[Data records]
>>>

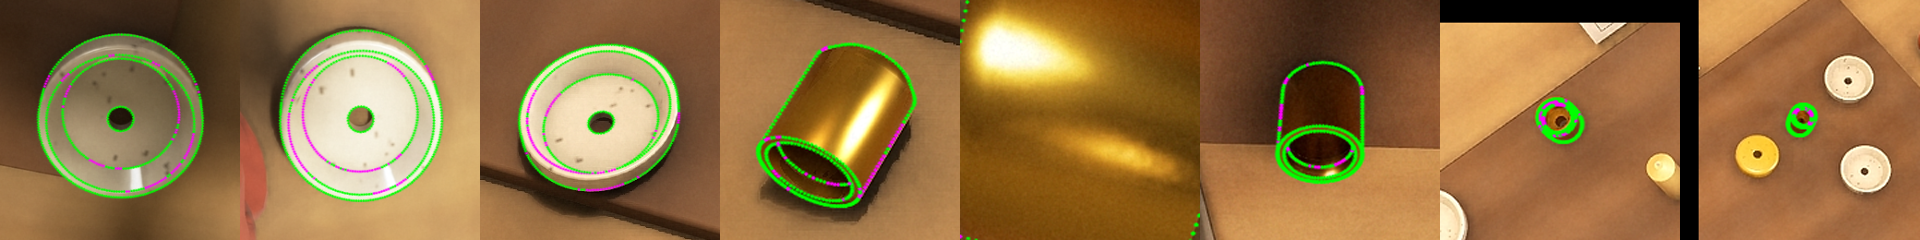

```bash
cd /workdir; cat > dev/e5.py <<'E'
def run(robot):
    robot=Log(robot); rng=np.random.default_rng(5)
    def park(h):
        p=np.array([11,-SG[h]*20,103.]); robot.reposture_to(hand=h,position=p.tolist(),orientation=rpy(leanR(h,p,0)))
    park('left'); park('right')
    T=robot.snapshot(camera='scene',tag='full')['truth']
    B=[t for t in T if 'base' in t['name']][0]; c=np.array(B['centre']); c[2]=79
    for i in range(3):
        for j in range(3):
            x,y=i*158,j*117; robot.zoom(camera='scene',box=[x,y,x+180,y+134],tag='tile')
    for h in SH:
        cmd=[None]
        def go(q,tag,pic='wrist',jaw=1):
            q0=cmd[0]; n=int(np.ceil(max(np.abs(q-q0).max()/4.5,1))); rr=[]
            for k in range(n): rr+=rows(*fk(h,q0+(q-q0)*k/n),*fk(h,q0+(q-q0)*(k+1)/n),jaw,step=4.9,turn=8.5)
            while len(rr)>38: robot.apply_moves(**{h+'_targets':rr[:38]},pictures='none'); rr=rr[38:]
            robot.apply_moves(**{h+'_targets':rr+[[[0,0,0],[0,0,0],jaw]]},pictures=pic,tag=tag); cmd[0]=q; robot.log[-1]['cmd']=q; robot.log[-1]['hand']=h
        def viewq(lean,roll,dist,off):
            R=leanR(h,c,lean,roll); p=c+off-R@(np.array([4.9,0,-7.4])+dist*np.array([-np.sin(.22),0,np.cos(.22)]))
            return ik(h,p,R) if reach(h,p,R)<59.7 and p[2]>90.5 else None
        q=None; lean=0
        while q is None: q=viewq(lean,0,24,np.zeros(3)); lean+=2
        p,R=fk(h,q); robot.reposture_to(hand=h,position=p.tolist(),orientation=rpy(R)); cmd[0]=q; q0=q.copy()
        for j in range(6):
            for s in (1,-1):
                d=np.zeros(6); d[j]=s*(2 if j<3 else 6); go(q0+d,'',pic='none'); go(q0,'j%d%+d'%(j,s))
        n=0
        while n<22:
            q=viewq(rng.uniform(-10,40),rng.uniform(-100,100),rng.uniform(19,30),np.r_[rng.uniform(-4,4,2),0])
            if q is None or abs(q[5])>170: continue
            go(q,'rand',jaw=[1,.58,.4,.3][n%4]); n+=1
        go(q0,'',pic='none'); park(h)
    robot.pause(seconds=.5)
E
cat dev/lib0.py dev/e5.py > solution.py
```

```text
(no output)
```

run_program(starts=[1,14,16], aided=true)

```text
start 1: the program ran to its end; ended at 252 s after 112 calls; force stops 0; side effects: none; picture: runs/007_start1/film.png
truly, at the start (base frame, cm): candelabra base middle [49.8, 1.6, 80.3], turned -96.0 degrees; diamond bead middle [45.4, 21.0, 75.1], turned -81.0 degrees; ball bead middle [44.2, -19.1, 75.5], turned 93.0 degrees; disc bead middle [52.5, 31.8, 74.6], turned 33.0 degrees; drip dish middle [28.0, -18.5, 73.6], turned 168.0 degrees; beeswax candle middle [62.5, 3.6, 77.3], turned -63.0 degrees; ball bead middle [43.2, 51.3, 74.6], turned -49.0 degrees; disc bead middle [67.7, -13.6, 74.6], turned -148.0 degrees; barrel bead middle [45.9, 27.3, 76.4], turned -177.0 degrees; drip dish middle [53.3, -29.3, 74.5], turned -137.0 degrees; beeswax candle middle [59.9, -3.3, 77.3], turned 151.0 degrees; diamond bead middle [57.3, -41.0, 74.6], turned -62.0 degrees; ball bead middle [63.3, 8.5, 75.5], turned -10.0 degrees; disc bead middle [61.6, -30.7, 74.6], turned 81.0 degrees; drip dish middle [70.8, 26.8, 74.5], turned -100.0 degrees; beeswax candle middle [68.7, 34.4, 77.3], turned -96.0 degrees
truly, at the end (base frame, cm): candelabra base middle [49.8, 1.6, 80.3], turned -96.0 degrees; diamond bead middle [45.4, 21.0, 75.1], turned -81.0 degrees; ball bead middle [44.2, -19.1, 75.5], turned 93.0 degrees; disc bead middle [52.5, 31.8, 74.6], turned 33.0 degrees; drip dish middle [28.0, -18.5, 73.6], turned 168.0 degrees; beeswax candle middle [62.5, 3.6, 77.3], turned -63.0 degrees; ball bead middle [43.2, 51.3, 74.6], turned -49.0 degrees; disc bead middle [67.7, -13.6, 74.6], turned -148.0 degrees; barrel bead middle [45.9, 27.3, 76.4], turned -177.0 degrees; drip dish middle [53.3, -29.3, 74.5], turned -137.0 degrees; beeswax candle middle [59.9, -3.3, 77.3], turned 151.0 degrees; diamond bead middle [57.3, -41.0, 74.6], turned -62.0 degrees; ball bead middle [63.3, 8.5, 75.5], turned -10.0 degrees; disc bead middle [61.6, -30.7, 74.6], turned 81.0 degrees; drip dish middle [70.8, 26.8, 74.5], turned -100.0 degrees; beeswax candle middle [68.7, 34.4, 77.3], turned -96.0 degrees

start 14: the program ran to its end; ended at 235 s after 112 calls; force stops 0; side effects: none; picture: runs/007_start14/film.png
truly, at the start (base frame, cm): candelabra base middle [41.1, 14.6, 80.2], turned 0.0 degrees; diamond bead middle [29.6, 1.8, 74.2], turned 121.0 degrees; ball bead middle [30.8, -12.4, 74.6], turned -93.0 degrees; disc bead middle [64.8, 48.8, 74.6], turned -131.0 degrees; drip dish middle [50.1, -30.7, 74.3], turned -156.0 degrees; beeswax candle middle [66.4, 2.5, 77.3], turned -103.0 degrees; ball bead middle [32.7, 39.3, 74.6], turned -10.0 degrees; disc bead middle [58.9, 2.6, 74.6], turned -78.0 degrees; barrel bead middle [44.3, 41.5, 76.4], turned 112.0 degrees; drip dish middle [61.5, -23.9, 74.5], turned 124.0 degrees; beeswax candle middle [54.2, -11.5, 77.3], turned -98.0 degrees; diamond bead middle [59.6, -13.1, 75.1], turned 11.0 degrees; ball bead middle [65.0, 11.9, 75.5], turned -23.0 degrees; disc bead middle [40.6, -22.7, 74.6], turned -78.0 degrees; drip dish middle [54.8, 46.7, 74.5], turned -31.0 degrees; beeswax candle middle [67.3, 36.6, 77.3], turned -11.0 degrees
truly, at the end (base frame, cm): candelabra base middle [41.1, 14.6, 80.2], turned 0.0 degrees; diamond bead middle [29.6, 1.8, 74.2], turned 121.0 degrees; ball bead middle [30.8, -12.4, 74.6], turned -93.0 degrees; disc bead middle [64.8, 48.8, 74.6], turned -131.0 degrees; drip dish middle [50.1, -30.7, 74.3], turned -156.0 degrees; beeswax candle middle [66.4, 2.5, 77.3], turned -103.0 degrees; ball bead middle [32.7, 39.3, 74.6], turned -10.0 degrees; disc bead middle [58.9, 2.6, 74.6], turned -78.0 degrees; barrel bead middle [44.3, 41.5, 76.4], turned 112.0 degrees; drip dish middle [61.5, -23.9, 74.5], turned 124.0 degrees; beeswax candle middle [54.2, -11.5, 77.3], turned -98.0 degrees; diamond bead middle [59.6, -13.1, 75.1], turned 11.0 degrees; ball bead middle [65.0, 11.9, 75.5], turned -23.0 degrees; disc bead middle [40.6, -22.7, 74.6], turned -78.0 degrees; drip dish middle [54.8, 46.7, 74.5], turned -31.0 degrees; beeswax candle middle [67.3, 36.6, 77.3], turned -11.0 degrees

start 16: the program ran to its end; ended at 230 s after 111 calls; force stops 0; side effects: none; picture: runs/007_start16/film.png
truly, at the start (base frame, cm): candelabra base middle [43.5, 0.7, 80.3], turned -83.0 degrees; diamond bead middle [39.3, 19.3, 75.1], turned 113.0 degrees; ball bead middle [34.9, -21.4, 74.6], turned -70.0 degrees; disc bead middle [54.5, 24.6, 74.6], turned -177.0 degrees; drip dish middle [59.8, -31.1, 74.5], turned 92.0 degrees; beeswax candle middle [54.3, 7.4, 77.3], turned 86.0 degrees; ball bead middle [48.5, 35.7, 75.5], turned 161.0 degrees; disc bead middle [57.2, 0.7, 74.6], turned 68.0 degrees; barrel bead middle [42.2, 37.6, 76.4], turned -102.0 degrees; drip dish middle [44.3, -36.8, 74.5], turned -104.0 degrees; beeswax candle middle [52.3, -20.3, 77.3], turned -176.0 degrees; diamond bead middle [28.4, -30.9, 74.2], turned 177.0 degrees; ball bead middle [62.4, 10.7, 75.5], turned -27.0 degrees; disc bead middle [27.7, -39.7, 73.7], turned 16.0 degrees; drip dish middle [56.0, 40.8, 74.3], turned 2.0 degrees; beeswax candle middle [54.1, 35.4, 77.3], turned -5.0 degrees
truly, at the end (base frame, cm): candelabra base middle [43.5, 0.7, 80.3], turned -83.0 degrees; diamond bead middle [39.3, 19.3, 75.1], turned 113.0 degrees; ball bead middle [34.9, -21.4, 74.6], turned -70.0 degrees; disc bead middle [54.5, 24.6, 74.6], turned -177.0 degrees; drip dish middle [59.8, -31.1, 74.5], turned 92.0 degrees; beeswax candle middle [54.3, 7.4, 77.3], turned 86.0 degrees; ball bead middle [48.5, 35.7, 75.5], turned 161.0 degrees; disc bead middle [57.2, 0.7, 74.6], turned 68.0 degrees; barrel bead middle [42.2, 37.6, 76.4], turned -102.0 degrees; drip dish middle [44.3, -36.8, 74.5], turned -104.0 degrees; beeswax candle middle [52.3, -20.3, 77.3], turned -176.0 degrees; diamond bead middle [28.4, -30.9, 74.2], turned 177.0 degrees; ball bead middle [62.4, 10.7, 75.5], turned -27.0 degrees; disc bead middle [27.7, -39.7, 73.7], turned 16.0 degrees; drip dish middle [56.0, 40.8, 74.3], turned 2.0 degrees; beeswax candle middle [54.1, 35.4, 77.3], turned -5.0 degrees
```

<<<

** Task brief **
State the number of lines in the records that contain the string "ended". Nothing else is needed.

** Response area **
3